Ella, fuori, ne ebbe una gran pietà, ma non entrò ancora perchè Costanza la imprecava.
— Se l’ha presa la madre dei venti, perch’è cattiva, perch’è maligna, miserabile che altra non è!...
C’era tant’odio e disprezzo in queste parole, con le quali forse voleva suggestionare il bimbo, che Cicchedda coi denti stretti per la rabbia, entrò.

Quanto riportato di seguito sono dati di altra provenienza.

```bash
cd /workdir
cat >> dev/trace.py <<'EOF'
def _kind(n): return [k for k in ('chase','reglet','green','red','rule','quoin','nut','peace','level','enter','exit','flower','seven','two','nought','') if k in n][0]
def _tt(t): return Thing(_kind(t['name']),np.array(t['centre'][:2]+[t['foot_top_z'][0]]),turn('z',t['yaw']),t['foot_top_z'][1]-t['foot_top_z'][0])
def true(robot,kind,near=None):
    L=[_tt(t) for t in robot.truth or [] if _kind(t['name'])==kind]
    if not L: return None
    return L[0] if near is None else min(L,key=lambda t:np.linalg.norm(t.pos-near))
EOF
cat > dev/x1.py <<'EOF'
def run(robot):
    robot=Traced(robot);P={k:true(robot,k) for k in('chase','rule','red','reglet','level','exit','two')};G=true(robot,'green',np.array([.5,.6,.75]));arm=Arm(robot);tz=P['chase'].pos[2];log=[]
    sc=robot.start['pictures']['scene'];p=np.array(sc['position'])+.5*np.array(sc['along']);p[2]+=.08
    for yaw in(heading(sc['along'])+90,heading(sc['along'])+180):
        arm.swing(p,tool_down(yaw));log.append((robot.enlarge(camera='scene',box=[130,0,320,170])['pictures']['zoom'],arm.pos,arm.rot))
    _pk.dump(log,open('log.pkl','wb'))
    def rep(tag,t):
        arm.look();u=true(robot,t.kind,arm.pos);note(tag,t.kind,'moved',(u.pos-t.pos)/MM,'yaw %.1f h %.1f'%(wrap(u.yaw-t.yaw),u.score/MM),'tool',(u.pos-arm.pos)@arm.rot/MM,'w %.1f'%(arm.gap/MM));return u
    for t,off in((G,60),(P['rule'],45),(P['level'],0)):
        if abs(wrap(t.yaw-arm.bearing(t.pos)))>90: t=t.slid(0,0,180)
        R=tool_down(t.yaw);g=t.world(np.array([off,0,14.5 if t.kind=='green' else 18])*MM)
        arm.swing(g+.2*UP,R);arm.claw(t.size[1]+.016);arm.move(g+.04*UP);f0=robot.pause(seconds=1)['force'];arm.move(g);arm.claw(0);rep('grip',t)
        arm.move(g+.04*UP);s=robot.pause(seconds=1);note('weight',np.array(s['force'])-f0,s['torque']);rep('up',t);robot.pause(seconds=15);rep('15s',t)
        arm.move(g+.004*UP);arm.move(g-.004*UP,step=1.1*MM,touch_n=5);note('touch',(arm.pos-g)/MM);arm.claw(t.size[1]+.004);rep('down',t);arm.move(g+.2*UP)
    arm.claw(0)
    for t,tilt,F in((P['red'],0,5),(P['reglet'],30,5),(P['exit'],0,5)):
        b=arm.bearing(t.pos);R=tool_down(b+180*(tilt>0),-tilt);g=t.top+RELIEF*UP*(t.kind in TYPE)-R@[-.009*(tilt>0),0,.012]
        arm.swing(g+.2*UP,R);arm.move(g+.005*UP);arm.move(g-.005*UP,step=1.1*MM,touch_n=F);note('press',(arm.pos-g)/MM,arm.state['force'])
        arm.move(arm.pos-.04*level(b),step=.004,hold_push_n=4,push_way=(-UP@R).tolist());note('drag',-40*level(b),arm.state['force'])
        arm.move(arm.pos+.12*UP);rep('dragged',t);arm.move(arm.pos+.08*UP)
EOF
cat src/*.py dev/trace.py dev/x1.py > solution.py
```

— Sono qui! Sono qui, cuoricino mio! — esclamò, contenendosi e correndo dal piccino, che le porse le sue graziose braccine, e, attaccandosele tenacemente al collo, col viso illuminato da un sorriso, si calmò sull’istante. Questa prova d’affetto calmò anche lei. Disse dolcemente:
— Dormi, dormi, cuoricino mio!
E Domenico ritirò le braccia e chiuse gli occhi.
Costanza s’allontanò dal letto piena di stizza; avrebbe volentieri strozzata la ragazza e dato un paio di schiaffi a Domenico, ma si contentò di ritornare in cucina borbottando. Zia Agada però, che diceva il Rosario, con le visioni dei ladri, e di suo marito, e di Alessio, e dei barracelli, e dei carabinieri, non le diede retta.